Qu'est-ce que l'ivresse des profondeurs ?
La plongée et l'apnée sont deux loisirs qui repoussent les limites de notre organisme habitué à la terre ferme et, surtout, habitué à respirer de l'air à une pression qui nous est normale. En plongeant sous l'eau en effet, les conditions changent et mettent à mal notre corps.
Une question de pression
L'air que nous respirons est composé de plusieurs gaz, dont les principaux sont l'azote à 78% (plus précisément du diazote) et l'oxygène à 21% (plus précisément du dioxygène). Lorsque nous respirons, ces deux gaz passent dans le sang. Le dioxygène est alors consommé par l'organisme, mais le diazote, qui lui est inutile, reste dissout dans le sang avant de passer dans les tissus. L'élimination du diazote se fait ensuite graduellement par expiration : celui contenu dans le sang est le premier éliminé, celui passé dans les tissus devant préalablement se dissoudre dans le sang pour l'être. En d'autres termes, cela signifie qu'à tout moment, nous avons toujours de l'azote dans le sang.
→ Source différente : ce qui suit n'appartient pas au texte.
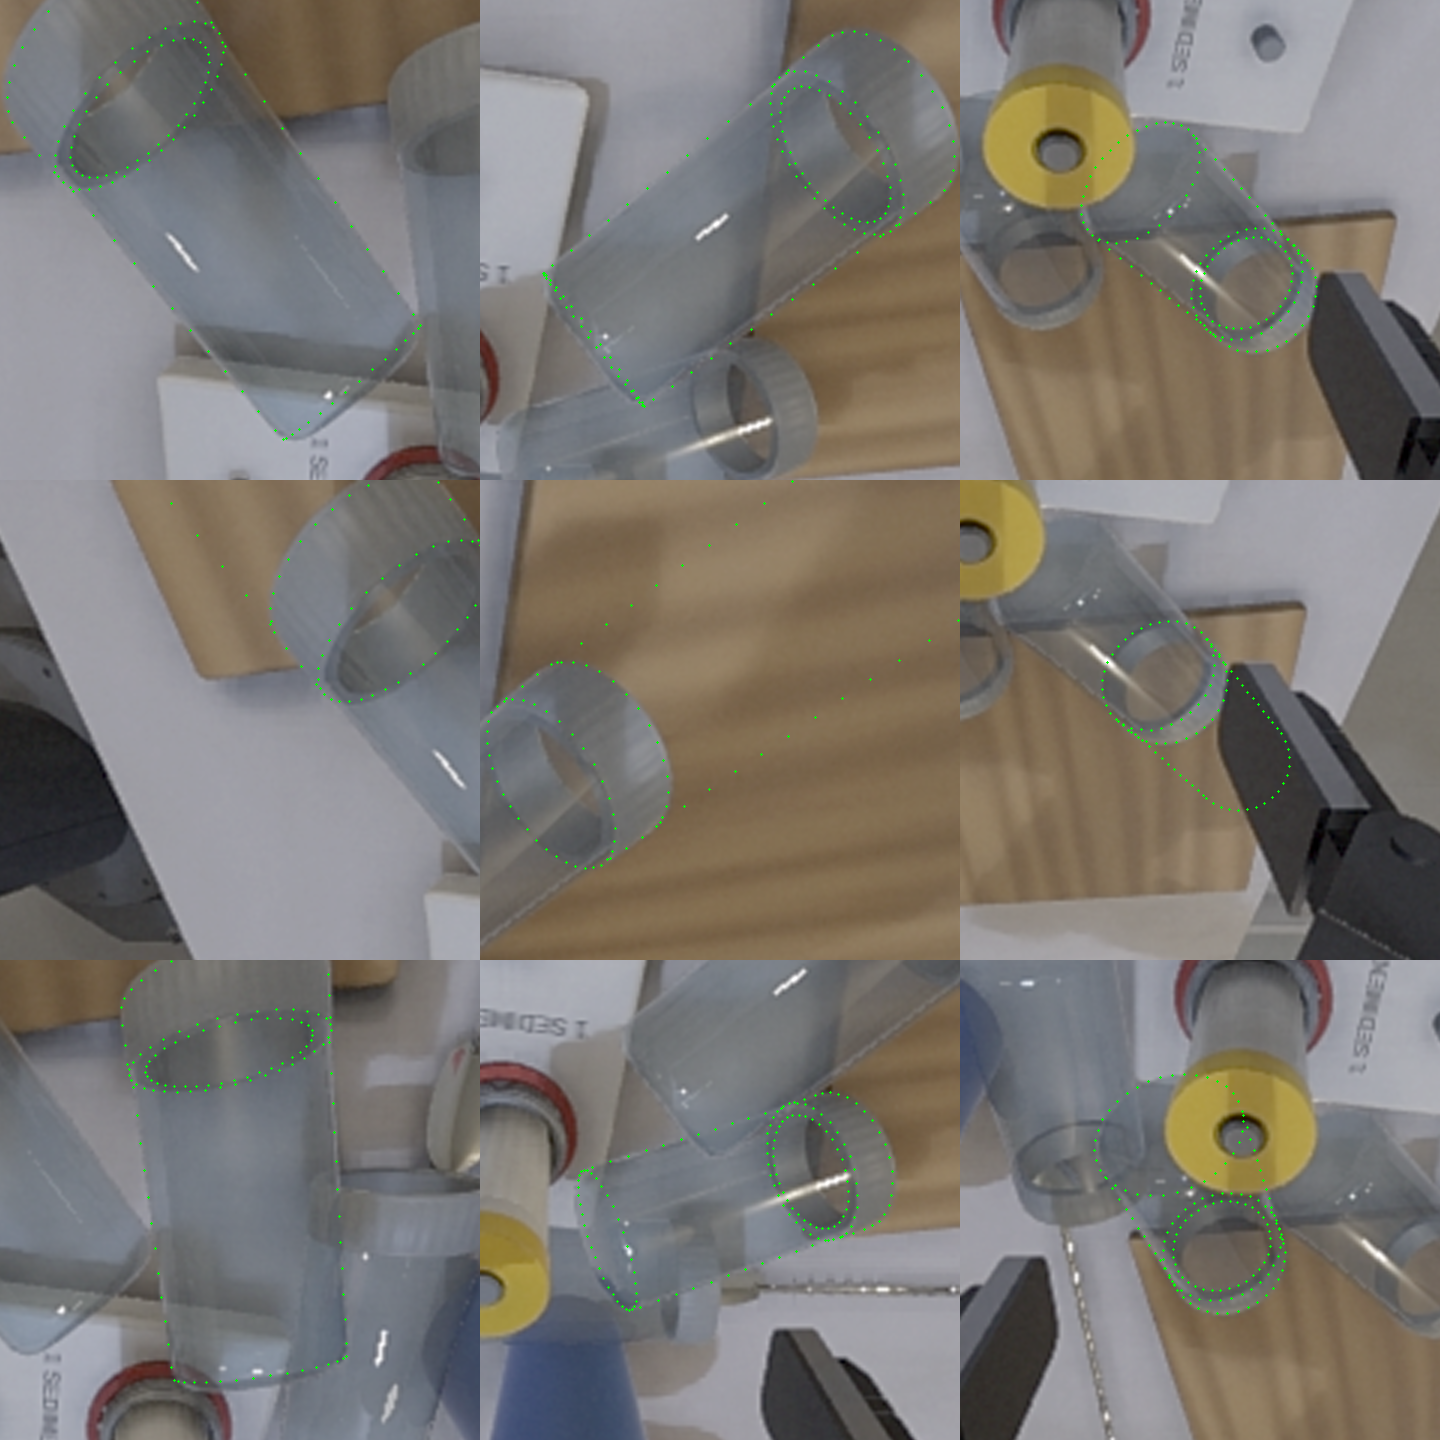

A la surface, la pression atmosphérique est d'environ 1 bar. A cette valeur, la pression partielle du diazote dans le sang, c'est-à-dire sa contribution à la pression totale, est de 0,8 bar. Il faut savoir que plus un plongeur va s'enfoncer sous l'eau, plus la pression que celle-ci exerce sur son corps va augmenter, et que cela va à son tour augmenter la pression partielle du diazote contenu dans le sang. C'est quand cette pression atteint 5,6 bars que survient l'ivresse des profondeurs : l'azote se fixe alors sur la gaine des fibres nerveuses (la myéline) et va partiellement bloquer, ou du moins retarder, la propagation des influx nerveux.
Les symptômes de l'ivresse des profondeurs
Le premier signe montrant que l'on souffre d'une ivresse des profondeurs, également appelée "narcose à l'azote", est une indicible euphorie qui nous gagne peu à peu. On se sent bien et même un peu soûl, d'où le nom de cette affection.
Assez vite cependant, la sensation de bien-être s'accompagne d'une réduction des capacités psychomotrices ainsi que d'un trouble de la concentration. On n'arrive plus à penser rationnellement. S'ensuit une modification complète des perceptions avec un champ de vision qui s'amenuise, des distances désormais impossibles à évaluer correctement, et une notion du temps faussée. Certains plongeurs et apnéistes développent aussi un sentiment d'oppression et de solitude, parfois même accompagné d'hallucinations angoissantes.
Ces pertes de perception et de concentration associées aux bouffées délirantes peuvent être fatales en profondeur. Outre les comportements dangereux que l'on peut alors avoir en étant "ivre" (déambulation sous l'eau jusqu'à perte de repères, retrait du détendeur, etc.), ne plus avoir conscience du temps passé en plongée ou de la profondeur conduit tout simplement à la noyade si la bouteille d'air se vide sans que l'on ne s'en rende compte.
Une sensibilité inégale à la narcose
Nous ne sommes pas tous égaux devant l'ivresse des profondeurs. Certains par exemple, la ressentent dès que le diazote atteint les 3 ou 4 bars de pression partielle, une pression équivalente à 30 et 40 mètres de profondeur. D'autres pourtant n'en ressentiront pas les effets avant d'atteindre les 50 mètres. A partir de 60 mètres par contre, la narcose à l'azote est quasi inévitable si on utilise une bouteille d'air comprimé.
Pour éviter l'ivresse, les plongeurs voulant atteindre de plus grandes profondeurs, généralement dès 40 mètres, délaissent donc ces bouteilles pour d'autres plus spécifiques. Celles dites "trimix", par exemple, contiennent un mélange de 3 gaz dont une faible proportion d'azote (les deux autres étant du dioxygène et de l'hélium). D'autres, comme l'hydrox ou l'héliox, font totalement l'impasse sur l'azote qui est remplacé par de l'hydrogène ou de l'hélium. D'autres encore contiennent du nitrox, un air dont le pourcentage de dioxygène a été augmenté (on dit alors qu'il est "suroxygéné"), mais qui limite tout de même le plongeur à une quarantaine de mètres.